What is a set of points in space equidistant from a given point called?
A set of points in space that are equidistant from a given point is called a sphere. The given point is referred to as the center of the sphere, and the distance from the center to any point on the surface is known as the radius. In three-dimensional space, a sphere is defined mathematically by the equation ( (x - h)^2 + (y - k)^2 + (z - l)^2 = r^2 ), where ((h, k, l)) are the coordinates of the center and (r) is the radius.
A set of point that is equidistant to a fixed point called center?
A set of points that are equidistant from a fixed point, known as the center, forms a geometric shape called a circle. In a two-dimensional plane, all points on the circle are the same distance from the center, which is defined as the radius. This concept can be extended to higher dimensions, where the set of points equidistant from a center forms a sphere in three-dimensional space.

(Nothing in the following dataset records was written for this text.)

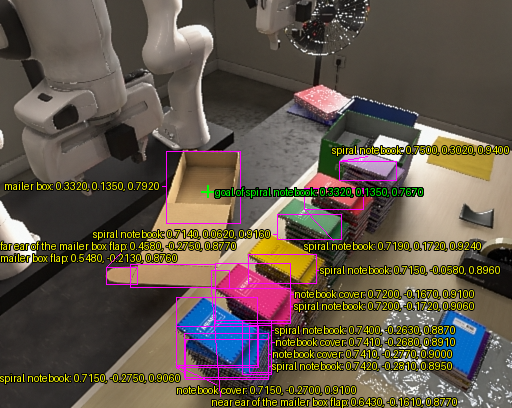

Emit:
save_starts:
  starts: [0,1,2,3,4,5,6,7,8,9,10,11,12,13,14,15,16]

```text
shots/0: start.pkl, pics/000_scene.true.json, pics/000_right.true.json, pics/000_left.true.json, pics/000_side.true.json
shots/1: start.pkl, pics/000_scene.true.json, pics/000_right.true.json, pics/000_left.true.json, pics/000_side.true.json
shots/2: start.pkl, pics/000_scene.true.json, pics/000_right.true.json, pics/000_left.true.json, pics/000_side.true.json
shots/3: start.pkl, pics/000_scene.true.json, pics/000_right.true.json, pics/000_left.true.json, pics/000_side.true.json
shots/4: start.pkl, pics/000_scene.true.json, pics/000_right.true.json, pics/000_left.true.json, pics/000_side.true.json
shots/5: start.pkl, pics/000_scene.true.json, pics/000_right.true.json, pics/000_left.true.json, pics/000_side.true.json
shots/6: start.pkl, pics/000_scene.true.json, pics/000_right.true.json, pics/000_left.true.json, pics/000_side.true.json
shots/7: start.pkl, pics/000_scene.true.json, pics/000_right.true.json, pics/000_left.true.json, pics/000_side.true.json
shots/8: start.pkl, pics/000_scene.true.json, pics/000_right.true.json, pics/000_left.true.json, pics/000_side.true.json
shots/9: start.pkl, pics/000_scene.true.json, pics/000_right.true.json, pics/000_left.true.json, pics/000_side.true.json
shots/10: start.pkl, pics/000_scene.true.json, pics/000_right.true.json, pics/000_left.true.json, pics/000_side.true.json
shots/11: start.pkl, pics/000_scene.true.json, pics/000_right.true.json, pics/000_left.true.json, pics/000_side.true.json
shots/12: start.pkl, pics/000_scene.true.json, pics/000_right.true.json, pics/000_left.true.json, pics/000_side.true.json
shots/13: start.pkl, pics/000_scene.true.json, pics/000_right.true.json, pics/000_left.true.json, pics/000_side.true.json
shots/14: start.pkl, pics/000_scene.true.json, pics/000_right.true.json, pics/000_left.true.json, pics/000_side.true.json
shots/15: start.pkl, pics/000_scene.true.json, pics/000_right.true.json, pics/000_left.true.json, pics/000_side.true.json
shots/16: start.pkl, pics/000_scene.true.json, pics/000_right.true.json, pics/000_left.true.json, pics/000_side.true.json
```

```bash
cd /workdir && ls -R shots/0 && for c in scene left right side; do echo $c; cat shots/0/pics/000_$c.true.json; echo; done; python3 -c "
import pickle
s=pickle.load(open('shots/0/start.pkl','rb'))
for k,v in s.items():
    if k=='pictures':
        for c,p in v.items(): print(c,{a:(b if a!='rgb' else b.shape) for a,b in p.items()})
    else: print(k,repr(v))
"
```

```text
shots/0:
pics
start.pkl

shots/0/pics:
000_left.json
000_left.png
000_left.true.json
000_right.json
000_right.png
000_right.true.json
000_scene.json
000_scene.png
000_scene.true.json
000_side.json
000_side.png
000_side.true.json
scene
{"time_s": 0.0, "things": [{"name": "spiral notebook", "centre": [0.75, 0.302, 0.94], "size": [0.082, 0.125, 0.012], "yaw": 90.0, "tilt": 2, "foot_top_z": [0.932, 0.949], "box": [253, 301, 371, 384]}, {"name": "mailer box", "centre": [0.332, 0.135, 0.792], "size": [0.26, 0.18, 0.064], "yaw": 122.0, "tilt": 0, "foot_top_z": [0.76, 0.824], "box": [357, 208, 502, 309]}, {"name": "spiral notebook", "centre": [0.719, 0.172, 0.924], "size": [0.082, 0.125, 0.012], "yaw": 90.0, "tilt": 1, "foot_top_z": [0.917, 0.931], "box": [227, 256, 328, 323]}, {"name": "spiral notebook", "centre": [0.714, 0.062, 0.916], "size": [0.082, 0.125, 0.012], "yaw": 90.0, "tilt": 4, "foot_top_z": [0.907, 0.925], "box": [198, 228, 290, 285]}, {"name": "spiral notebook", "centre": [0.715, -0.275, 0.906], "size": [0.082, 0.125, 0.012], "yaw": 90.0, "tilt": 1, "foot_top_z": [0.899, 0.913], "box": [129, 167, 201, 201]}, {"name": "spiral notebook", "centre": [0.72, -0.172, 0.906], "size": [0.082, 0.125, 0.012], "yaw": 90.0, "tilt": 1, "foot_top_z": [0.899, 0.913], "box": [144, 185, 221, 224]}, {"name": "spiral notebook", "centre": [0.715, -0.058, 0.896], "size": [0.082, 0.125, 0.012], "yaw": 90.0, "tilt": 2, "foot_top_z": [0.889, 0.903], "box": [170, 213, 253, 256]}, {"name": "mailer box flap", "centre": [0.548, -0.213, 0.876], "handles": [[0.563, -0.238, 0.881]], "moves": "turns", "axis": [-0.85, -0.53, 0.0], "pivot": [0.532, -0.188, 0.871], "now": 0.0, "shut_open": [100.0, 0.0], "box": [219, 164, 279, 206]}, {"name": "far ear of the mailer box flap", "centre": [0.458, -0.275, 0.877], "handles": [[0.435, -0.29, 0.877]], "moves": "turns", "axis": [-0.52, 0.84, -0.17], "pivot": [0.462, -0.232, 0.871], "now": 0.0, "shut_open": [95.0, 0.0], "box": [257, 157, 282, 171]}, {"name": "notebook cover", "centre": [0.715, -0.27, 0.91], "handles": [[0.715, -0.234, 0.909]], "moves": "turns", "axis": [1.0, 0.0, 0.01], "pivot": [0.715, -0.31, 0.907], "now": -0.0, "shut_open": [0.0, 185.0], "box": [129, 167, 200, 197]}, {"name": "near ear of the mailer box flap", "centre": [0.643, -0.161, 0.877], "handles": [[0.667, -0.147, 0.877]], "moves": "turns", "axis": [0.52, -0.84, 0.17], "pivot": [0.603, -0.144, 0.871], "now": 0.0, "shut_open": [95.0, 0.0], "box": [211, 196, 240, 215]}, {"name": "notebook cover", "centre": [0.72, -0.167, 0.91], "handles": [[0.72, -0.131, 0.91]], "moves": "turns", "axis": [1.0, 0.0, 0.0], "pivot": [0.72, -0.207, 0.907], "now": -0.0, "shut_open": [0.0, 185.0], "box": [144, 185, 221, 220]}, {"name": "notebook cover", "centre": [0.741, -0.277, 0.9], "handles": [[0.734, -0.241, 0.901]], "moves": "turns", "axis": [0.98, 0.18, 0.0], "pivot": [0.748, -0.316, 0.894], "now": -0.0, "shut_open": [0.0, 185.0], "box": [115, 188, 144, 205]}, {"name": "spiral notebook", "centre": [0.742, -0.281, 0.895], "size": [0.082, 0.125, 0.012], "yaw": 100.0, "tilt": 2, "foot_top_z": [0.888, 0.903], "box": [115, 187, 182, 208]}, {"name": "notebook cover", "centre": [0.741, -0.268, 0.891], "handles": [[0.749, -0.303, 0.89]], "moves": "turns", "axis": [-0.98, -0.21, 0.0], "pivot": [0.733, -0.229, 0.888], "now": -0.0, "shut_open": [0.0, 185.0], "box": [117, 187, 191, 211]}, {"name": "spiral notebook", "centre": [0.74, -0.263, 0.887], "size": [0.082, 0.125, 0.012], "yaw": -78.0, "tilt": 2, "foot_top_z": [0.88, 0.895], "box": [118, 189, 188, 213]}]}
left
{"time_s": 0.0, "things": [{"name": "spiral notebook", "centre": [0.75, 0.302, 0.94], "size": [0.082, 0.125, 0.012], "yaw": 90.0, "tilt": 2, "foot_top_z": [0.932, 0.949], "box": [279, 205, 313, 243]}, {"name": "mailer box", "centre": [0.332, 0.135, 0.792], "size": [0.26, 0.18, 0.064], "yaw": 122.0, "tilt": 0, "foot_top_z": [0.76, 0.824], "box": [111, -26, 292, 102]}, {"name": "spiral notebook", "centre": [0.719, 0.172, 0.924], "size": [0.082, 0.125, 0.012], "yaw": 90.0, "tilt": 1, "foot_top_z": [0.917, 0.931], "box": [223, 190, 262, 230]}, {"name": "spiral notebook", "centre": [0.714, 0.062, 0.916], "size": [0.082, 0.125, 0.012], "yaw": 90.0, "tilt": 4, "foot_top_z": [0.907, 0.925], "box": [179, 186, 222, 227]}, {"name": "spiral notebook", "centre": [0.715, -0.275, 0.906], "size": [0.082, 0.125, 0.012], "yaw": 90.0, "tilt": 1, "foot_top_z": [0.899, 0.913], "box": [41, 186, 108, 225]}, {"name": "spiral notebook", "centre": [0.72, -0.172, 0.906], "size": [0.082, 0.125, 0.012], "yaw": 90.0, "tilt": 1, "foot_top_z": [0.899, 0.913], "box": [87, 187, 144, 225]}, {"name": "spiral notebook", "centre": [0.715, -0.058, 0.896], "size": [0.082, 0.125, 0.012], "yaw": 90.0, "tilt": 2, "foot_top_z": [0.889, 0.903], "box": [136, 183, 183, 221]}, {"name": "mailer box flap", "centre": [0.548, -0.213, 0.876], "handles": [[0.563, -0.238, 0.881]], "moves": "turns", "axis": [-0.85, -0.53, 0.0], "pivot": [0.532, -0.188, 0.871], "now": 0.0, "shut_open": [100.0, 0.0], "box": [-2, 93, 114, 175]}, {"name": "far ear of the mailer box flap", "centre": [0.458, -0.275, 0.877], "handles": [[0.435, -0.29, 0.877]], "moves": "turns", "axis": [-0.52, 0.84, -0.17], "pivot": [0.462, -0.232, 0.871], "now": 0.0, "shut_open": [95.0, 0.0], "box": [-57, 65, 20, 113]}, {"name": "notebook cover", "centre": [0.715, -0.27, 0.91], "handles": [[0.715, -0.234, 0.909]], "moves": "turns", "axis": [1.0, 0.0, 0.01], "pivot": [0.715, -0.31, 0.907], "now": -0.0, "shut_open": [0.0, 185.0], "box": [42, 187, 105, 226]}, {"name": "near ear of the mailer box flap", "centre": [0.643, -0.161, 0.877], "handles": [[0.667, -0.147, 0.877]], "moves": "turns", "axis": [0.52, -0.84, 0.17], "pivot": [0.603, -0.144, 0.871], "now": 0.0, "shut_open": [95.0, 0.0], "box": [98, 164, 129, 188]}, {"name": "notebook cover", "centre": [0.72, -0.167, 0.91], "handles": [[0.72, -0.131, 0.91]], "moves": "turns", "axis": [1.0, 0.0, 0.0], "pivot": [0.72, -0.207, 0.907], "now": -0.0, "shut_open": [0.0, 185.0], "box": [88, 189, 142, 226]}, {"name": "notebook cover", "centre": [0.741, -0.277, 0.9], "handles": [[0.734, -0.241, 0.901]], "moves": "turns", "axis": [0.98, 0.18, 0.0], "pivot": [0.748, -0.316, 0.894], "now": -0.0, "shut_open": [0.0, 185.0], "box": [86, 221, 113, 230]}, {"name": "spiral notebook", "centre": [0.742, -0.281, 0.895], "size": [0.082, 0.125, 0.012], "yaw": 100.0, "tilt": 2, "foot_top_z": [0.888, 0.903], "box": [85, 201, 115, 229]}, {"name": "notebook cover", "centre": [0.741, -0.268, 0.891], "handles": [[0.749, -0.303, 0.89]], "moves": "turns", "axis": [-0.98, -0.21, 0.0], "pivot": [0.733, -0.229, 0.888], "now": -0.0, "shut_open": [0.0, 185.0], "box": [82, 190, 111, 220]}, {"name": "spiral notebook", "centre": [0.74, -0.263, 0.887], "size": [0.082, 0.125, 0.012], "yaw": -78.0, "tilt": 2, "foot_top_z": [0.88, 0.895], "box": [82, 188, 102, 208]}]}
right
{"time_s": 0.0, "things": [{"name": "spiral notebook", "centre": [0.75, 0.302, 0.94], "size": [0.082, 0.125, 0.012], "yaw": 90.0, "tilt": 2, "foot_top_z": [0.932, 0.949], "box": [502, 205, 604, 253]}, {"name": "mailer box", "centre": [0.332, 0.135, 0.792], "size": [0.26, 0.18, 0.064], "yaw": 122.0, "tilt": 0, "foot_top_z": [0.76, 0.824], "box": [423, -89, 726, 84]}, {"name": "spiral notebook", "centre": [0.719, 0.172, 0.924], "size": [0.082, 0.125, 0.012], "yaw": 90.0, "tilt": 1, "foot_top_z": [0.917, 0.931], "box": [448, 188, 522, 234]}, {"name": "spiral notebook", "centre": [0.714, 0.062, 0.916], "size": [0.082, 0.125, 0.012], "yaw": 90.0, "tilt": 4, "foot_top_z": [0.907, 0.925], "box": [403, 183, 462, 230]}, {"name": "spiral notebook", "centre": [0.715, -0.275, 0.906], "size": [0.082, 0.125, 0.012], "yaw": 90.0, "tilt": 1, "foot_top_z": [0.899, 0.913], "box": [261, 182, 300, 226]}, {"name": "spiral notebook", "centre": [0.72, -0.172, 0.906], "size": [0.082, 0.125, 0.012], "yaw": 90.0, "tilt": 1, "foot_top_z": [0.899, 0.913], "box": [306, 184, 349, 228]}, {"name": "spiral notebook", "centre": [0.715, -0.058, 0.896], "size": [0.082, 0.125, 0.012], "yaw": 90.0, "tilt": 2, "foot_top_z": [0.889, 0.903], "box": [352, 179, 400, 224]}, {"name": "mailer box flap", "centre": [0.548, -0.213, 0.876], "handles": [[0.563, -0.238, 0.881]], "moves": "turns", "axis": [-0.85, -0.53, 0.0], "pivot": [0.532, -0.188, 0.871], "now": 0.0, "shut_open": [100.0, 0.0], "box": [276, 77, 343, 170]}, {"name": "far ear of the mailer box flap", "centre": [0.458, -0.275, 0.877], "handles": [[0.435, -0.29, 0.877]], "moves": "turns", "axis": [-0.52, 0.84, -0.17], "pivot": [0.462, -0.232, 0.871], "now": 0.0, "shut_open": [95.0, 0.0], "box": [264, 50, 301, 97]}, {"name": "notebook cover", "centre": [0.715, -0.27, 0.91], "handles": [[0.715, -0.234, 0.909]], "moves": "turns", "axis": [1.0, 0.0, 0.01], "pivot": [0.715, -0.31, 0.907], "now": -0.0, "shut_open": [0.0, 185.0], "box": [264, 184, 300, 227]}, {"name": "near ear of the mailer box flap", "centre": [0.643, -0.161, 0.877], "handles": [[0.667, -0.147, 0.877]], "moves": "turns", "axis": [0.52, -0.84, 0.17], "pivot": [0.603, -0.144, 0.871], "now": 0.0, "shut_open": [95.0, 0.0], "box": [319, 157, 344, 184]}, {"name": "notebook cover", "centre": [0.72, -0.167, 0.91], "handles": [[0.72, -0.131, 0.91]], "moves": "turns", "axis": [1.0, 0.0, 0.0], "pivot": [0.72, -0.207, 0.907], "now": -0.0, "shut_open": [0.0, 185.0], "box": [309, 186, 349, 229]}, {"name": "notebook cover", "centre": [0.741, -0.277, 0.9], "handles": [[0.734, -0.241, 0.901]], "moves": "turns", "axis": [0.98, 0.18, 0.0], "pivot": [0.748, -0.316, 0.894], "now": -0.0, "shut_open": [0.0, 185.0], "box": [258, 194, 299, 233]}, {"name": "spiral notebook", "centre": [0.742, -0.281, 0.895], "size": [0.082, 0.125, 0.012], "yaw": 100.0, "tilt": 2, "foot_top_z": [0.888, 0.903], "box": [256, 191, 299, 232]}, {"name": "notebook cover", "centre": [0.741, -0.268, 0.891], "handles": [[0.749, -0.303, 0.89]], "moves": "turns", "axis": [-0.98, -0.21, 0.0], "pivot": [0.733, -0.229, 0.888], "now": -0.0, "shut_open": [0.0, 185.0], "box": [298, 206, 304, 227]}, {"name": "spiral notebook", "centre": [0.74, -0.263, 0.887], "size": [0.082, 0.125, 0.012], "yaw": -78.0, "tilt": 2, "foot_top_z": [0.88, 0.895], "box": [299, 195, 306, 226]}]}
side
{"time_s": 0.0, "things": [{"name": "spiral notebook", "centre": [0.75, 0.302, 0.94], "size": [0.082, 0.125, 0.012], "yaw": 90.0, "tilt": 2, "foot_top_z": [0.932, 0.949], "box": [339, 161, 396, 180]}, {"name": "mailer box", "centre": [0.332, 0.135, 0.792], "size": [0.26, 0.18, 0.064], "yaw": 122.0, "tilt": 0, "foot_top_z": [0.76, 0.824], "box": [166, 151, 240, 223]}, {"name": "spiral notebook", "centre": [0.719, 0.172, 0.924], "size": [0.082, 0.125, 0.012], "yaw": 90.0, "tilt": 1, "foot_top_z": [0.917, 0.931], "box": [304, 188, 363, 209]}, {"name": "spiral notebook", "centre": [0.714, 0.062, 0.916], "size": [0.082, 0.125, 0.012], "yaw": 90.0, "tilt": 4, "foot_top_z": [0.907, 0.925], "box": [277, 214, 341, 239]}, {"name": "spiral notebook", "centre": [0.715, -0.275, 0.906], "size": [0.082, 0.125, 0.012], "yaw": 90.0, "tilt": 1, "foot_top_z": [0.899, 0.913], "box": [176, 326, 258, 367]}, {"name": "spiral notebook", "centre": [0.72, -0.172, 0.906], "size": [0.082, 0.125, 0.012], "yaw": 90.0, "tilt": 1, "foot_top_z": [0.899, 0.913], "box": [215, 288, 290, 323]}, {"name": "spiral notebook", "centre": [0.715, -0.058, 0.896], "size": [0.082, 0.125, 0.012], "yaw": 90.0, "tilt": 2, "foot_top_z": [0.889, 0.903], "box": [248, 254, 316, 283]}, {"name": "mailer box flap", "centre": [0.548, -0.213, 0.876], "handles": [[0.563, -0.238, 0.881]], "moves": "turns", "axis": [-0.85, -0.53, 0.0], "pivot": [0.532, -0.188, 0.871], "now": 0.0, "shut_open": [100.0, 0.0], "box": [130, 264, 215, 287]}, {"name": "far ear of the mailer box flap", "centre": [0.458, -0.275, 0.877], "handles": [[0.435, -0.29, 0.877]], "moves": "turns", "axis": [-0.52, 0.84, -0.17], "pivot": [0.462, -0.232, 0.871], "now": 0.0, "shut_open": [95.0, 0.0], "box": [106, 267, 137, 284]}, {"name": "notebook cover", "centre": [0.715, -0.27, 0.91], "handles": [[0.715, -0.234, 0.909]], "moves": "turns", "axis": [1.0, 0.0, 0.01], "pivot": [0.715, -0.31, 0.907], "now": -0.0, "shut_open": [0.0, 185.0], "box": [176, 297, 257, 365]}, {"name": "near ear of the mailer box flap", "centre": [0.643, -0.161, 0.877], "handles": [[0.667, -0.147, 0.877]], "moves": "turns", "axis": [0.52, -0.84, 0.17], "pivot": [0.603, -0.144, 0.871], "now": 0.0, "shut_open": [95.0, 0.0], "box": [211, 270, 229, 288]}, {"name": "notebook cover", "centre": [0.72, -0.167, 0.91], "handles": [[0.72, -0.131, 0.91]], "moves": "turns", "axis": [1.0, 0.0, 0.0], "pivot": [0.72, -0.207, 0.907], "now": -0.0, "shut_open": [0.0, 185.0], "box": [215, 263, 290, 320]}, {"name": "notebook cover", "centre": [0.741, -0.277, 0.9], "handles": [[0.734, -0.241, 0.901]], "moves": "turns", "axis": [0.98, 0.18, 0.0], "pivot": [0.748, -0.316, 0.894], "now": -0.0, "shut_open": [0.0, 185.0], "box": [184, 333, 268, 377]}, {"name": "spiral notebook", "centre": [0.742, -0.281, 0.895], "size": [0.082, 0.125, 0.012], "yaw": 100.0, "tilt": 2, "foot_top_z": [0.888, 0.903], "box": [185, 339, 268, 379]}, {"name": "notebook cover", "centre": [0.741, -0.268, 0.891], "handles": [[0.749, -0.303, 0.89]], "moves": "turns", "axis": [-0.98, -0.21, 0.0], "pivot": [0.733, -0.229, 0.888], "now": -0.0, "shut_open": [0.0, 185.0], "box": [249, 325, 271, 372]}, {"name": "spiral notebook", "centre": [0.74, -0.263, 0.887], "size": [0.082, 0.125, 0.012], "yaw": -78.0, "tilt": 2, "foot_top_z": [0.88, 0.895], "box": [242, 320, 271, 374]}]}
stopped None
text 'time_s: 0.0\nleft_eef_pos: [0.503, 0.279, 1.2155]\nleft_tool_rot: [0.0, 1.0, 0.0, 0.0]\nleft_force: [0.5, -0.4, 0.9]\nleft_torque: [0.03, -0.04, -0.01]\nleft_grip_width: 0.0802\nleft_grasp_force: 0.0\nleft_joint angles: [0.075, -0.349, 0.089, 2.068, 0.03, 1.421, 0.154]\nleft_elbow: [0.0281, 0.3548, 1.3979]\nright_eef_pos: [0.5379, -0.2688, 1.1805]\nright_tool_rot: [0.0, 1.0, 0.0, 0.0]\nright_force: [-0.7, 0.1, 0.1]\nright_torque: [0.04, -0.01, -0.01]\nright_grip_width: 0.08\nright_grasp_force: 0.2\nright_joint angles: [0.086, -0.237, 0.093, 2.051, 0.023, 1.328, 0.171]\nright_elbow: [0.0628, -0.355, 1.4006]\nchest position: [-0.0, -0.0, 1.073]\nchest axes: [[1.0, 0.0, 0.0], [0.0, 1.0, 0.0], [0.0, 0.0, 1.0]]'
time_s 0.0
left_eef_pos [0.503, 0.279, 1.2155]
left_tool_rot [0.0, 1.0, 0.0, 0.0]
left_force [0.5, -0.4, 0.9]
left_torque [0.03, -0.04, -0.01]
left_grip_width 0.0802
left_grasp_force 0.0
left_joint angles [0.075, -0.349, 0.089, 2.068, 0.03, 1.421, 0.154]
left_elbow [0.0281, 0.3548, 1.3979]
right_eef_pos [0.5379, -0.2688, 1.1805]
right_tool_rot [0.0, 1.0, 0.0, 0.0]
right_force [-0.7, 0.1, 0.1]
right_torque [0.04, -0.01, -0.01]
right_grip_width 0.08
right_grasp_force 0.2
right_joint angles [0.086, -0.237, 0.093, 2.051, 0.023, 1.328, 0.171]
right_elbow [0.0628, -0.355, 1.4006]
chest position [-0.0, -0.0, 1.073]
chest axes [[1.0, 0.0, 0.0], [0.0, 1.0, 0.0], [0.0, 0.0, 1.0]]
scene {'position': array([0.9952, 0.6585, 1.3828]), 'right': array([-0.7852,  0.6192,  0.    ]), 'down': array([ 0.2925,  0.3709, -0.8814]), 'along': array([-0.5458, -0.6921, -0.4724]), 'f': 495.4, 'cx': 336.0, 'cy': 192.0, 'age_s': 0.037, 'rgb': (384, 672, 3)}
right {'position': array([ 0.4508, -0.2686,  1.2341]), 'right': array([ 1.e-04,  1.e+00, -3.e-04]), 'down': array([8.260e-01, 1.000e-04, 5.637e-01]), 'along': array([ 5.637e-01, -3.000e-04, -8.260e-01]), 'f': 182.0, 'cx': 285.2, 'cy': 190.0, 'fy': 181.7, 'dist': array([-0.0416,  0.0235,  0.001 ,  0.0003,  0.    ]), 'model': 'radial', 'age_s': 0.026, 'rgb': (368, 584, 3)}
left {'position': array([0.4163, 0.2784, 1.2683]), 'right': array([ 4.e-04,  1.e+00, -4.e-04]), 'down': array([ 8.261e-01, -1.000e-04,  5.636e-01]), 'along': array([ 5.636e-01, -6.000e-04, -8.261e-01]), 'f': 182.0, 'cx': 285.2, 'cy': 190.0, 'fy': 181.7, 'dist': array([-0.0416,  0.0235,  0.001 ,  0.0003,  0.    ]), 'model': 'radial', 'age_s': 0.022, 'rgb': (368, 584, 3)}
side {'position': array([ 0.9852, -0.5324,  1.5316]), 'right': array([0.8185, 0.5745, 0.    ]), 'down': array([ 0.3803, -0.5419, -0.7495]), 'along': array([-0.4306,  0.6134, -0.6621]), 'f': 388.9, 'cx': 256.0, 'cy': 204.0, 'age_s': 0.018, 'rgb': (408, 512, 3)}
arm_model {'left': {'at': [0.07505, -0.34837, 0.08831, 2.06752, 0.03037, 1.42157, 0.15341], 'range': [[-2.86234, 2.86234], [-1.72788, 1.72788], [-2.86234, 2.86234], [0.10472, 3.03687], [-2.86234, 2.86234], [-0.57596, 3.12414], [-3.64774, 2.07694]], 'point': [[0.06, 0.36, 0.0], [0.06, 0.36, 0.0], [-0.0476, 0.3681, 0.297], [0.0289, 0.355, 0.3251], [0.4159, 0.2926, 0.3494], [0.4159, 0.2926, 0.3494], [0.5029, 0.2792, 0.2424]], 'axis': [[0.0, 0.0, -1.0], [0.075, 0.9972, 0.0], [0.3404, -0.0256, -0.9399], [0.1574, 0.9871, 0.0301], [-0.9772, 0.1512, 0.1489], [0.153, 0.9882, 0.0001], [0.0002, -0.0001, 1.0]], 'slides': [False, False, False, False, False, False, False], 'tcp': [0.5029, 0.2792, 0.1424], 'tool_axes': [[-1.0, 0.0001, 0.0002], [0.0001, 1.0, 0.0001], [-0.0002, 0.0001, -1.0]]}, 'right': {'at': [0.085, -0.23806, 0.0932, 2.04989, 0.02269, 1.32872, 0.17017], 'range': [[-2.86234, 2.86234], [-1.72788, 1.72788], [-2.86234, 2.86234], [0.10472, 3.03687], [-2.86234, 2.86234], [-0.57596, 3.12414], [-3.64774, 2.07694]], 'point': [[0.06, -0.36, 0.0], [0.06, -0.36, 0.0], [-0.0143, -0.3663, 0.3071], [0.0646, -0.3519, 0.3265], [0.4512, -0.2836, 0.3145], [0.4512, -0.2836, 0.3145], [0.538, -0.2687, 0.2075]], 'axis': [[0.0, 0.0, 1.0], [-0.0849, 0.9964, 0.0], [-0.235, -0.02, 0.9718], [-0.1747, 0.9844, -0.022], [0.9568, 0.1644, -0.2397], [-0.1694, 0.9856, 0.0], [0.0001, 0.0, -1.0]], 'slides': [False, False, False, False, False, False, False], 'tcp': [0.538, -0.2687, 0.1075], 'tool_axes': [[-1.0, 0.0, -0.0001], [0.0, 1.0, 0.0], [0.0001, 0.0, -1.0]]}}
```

What would be a 3 dimensional version of a circle?
A three-dimensional version of a circle is a sphere. While a circle is a two-dimensional shape defined by all the points equidistant from a center point in a plane, a sphere extends this concept into three dimensions, comprising all points equidistant from a central point in space. Just as a circle has a radius, so does a sphere, which determines its size.
What is a space figure who set of all points on the surface are equidistant from the center?
A sphere would fit the given description.
What is a set of points in a plane that are all the same distance from a given point?
In 2-dimensional space, a circle. In 3-dimensional space, a sphere.
What is the locus of points in space that are equidistant from two parallel planes?
A plane midway between the two given planes and parallel to them.
The locus of all points in space equidistant from a given point?
That's a sphere whose radius is the constant equal distance.